If you are saying this statement is downright rude - reality check time.

I went out of my way to reference packet flooding and virus/trojans as evil
packet forms - where it's is highly unrealistic to require that the ISP provide
filtering/scanning of packets and encapsulated mail and other documents streams.

The ISP head end egress filter proposal solves NONE these critical and basic issues
which are the root cause of the symptoms you are addressing.

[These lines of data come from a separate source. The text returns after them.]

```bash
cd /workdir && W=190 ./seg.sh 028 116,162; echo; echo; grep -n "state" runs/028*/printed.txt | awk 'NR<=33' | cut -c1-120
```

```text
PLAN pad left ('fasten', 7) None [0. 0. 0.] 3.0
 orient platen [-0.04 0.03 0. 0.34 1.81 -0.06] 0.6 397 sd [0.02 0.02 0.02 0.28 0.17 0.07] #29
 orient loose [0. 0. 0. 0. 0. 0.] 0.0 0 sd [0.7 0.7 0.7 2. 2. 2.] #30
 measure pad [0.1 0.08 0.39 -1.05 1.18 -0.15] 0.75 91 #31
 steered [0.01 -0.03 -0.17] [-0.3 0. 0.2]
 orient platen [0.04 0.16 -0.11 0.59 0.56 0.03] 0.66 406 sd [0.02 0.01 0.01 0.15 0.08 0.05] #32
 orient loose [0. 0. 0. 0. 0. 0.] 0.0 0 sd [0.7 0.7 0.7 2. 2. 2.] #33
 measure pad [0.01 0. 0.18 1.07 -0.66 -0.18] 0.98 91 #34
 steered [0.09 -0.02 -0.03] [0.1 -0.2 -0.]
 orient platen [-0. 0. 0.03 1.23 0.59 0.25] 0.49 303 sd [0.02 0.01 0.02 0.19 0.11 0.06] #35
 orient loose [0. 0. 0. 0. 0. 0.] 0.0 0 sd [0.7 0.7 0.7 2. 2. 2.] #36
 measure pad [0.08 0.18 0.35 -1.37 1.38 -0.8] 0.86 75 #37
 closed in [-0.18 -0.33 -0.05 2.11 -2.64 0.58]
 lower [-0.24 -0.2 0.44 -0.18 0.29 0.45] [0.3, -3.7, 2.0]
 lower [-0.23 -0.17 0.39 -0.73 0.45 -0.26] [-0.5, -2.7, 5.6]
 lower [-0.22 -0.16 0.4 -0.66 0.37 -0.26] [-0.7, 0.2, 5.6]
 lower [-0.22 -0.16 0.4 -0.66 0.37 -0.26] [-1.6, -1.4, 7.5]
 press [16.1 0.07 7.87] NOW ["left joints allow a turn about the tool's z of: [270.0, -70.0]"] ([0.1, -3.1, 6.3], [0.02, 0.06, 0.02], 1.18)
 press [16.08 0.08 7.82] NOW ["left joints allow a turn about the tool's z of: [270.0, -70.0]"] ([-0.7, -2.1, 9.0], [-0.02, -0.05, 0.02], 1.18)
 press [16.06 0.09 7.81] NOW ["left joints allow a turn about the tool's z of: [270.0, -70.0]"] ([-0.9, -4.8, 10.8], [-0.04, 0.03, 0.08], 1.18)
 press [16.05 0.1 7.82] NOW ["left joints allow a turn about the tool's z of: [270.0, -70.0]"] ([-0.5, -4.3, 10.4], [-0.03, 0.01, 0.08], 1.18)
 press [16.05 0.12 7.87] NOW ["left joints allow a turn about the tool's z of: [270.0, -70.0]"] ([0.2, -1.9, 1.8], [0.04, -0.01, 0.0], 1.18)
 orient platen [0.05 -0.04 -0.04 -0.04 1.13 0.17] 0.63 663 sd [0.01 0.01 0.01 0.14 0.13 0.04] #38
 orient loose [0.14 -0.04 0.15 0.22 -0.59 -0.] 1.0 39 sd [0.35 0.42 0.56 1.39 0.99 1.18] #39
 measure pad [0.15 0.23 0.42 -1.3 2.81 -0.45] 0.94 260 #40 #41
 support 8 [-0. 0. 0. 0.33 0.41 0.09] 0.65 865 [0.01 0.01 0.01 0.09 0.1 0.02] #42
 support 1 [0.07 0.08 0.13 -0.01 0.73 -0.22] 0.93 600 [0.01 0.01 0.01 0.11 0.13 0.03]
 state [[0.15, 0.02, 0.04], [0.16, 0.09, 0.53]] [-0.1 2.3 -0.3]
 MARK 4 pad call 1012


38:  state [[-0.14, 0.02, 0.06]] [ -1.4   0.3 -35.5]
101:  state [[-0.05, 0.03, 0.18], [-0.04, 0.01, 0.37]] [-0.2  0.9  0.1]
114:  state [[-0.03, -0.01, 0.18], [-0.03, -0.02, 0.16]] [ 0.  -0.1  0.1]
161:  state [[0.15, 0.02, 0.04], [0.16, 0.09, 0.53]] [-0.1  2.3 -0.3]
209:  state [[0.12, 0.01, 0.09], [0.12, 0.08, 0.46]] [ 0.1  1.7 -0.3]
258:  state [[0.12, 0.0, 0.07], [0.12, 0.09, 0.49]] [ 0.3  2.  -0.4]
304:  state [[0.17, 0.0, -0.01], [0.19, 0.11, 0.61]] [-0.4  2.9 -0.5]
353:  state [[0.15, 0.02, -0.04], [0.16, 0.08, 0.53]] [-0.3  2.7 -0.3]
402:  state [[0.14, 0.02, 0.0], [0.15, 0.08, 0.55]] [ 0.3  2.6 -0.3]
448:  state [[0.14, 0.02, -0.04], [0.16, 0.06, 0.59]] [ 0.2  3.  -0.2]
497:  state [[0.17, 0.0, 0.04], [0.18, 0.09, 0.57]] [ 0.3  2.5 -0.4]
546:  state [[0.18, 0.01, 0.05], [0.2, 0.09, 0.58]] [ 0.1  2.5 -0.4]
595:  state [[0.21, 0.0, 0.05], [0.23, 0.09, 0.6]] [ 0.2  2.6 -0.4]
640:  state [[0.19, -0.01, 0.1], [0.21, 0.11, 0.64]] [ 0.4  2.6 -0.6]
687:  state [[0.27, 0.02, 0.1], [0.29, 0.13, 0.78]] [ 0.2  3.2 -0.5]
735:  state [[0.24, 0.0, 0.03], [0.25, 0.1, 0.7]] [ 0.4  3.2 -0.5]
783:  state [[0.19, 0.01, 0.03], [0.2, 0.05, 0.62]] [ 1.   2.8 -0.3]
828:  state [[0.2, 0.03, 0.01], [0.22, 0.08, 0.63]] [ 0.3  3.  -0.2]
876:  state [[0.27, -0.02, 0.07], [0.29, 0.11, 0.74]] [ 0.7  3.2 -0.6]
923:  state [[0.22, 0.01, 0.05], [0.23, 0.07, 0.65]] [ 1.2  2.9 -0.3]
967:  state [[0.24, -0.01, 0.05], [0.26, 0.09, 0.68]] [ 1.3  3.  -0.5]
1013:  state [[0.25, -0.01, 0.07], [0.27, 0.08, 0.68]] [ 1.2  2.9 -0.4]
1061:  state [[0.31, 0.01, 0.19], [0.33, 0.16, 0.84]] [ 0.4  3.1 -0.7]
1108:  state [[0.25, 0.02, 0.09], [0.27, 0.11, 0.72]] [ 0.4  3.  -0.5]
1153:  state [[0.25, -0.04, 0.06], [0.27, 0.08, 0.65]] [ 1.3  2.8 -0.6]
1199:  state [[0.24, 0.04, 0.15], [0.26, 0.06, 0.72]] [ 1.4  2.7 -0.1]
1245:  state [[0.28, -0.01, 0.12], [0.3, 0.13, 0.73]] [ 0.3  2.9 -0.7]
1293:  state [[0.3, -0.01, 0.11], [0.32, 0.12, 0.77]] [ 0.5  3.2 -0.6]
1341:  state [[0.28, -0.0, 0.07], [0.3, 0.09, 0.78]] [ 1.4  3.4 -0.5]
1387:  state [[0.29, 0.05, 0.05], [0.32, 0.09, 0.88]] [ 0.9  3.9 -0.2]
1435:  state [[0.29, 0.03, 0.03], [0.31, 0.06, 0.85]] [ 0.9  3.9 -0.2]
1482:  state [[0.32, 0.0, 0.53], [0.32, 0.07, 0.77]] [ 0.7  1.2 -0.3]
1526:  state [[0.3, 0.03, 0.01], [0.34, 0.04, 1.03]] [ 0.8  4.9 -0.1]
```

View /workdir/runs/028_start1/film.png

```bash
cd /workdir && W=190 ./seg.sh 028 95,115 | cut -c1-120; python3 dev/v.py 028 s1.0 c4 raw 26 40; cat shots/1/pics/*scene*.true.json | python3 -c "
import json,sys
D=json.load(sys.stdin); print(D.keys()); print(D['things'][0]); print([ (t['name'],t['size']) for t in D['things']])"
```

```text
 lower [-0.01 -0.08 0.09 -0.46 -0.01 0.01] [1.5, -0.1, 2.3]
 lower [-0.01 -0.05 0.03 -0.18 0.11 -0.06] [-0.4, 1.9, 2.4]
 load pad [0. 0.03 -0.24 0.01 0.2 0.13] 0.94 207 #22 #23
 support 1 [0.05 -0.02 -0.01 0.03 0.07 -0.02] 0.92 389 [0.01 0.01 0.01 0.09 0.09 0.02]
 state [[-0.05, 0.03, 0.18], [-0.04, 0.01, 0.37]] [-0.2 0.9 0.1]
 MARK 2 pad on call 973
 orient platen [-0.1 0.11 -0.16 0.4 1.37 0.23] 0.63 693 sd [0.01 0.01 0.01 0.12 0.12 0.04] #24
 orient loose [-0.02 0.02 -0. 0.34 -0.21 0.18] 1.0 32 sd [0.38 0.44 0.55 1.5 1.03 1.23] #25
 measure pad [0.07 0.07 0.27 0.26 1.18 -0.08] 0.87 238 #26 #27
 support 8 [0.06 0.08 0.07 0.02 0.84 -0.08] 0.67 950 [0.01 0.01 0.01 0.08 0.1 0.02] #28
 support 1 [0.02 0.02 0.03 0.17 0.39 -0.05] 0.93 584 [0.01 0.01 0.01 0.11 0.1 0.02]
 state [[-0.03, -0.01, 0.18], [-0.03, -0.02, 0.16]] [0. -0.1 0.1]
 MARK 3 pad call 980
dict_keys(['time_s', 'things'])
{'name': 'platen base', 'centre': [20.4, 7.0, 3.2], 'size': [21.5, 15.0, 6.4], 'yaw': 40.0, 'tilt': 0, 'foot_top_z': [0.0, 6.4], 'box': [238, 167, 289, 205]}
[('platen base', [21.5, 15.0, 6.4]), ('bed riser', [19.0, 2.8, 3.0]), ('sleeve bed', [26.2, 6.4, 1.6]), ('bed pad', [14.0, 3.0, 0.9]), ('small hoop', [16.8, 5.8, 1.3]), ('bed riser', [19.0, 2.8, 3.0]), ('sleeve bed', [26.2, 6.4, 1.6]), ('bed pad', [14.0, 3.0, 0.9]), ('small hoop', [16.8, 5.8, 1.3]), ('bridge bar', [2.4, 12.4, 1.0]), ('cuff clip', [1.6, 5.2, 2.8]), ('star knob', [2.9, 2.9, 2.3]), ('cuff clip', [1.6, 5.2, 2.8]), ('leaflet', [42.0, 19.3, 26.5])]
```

	DDoS is the perfect crime, and I can't get people to do anything about

The perfect crime is trojans/viruses.

DDoS is the symptom, the problem IS trojan/viruses - to really fix the problem
pay attention to the root cause of these attacks. Go after software vendors that
refuse to use defensive API's in their products which repeatedly propagate these
agents. Leave the ISP's alone - they did not create the problem, they should not
bear the cost of containing it. Send the bill to Microsoft if you can. Any other
solution is a half-witted attempt to control the problem.

The goal of these agents is to aquire enough unsecure machines to do their bidding.
Code Red clearly made that point - and nothing outlined in the filtering proposal
even attempt to stop the spread of that agent, or the impact agents of that class
can have.

	> I stated that this is a slippery slope, and once you start down this
	path,
	> it is difficult to stop and is almost certainly going to hit solid
	technical
	> barriers.

	Yeah... But people need to think about it, at the very least.  From the
	massive volumes of traffic this thread created, it would appear that I
	at least made this /list/ think about it.

But please at least frame the discussion starting with the problem agent,
and not the symptoms. Fixing symptoms is an endless game, change the rules,
and they change the play of the attack. Just work on ending the game itself.